|
I dunno. I'm gonna have to break with the pack a little bit. I think the intention of this letter was to compliment/comfort the OP, to let her know that he's noticed her good qualities. It sounds like it's been a very rough time for this family. The death of a child. An affair.
I don't think that it would be appropriate to mention his affair in the context of this letter. It's supposed to be complimentary. He mentions the lack of recognition of the OP's hard work to make everything nice for everyone. It also sounds like he acknowledges that she has been having a hard time lately, without condemning that. I get that he's manipulative and I agree that the letter is rambling, but I also feel like it's possible that he is making peace with their marriage being over and telling her, I still think these good things about you, you are still a good person. |
1. Assumes this letter is the sole communication about their marital problems. 2. Assumes that every conversation has to be about that. 3. Seems like he knows that's out of the question. 4. I interpreted as he recognizes she is always taking care of others, including him, but not including herself. 5. His daughter too, so probably also the worst experience of his life. 6. Do not disagree with this, but thought it was more aspirational. He's a troubled person who needs to go to therapy. OP should definitely proceed with the separation, though. |
1 & 2: They are in the midst of their split, so this is all very fresh and painful. Every communication and conversation that attempts some kind of emotional intimacy should include "I'm sorry for all the ways that I have hurt you." |
I agree with the PP above, but also think there's some manipulation/excuse-making/self-serving in there too. There's a lot going on, some probably sincere, some probably less so. I don't agree with PPs talking about "Freudian slips" - there are a number of other typos in the letter and I think "selfishly" was genuinely supposed to be "selflessly." I also agree that he sounds like he might have been drunk when he wrote it.
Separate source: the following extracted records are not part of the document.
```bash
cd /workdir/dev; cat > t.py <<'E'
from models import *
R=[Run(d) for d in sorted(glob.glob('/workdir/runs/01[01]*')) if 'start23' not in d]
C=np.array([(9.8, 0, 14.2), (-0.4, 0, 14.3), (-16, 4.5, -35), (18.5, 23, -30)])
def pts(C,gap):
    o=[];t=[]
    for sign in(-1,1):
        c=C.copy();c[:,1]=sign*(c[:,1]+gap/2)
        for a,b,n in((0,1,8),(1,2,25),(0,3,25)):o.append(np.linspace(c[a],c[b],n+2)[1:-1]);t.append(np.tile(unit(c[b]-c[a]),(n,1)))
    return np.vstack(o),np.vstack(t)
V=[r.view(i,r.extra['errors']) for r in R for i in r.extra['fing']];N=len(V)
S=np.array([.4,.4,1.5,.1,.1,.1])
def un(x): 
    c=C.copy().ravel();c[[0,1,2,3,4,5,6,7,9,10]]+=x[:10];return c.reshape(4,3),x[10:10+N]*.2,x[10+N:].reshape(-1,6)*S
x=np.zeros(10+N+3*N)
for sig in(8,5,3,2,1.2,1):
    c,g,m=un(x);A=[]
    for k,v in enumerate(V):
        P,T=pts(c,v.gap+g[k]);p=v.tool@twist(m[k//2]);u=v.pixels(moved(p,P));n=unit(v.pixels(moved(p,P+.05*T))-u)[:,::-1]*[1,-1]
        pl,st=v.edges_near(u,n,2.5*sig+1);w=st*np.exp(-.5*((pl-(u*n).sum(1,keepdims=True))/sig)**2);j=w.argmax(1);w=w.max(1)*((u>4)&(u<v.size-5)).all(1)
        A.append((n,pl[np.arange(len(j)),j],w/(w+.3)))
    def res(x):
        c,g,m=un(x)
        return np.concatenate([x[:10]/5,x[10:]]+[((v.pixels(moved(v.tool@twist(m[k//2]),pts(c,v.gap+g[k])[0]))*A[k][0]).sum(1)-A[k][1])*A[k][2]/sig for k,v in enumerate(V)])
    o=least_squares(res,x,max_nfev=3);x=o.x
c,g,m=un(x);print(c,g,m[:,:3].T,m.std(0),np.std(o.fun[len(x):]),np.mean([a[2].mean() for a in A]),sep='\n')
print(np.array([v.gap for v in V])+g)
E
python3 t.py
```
I also agree, having had a run-in with a BPD, that this sort of flowery, sentimental, pretentious nonsense flows easily from their pens/keyboards/whatevers and is not to be taken too seriously. I agree with ALL posters that you should disregard it and move on with your plans. I am so sorry for what's happened to you, OP. Best wishes. |
Untrue. Several highly manipulative people I know have threatened and even attempted suicide to get their "loved ones" to do something. |
| Treacle bullshit. |
|
I think he is saying there is still hope (in his eyes) that your marriage can survive this difficult time. He is building you up, letting you know how he truly feels about you and is hoping you will have second thoughts.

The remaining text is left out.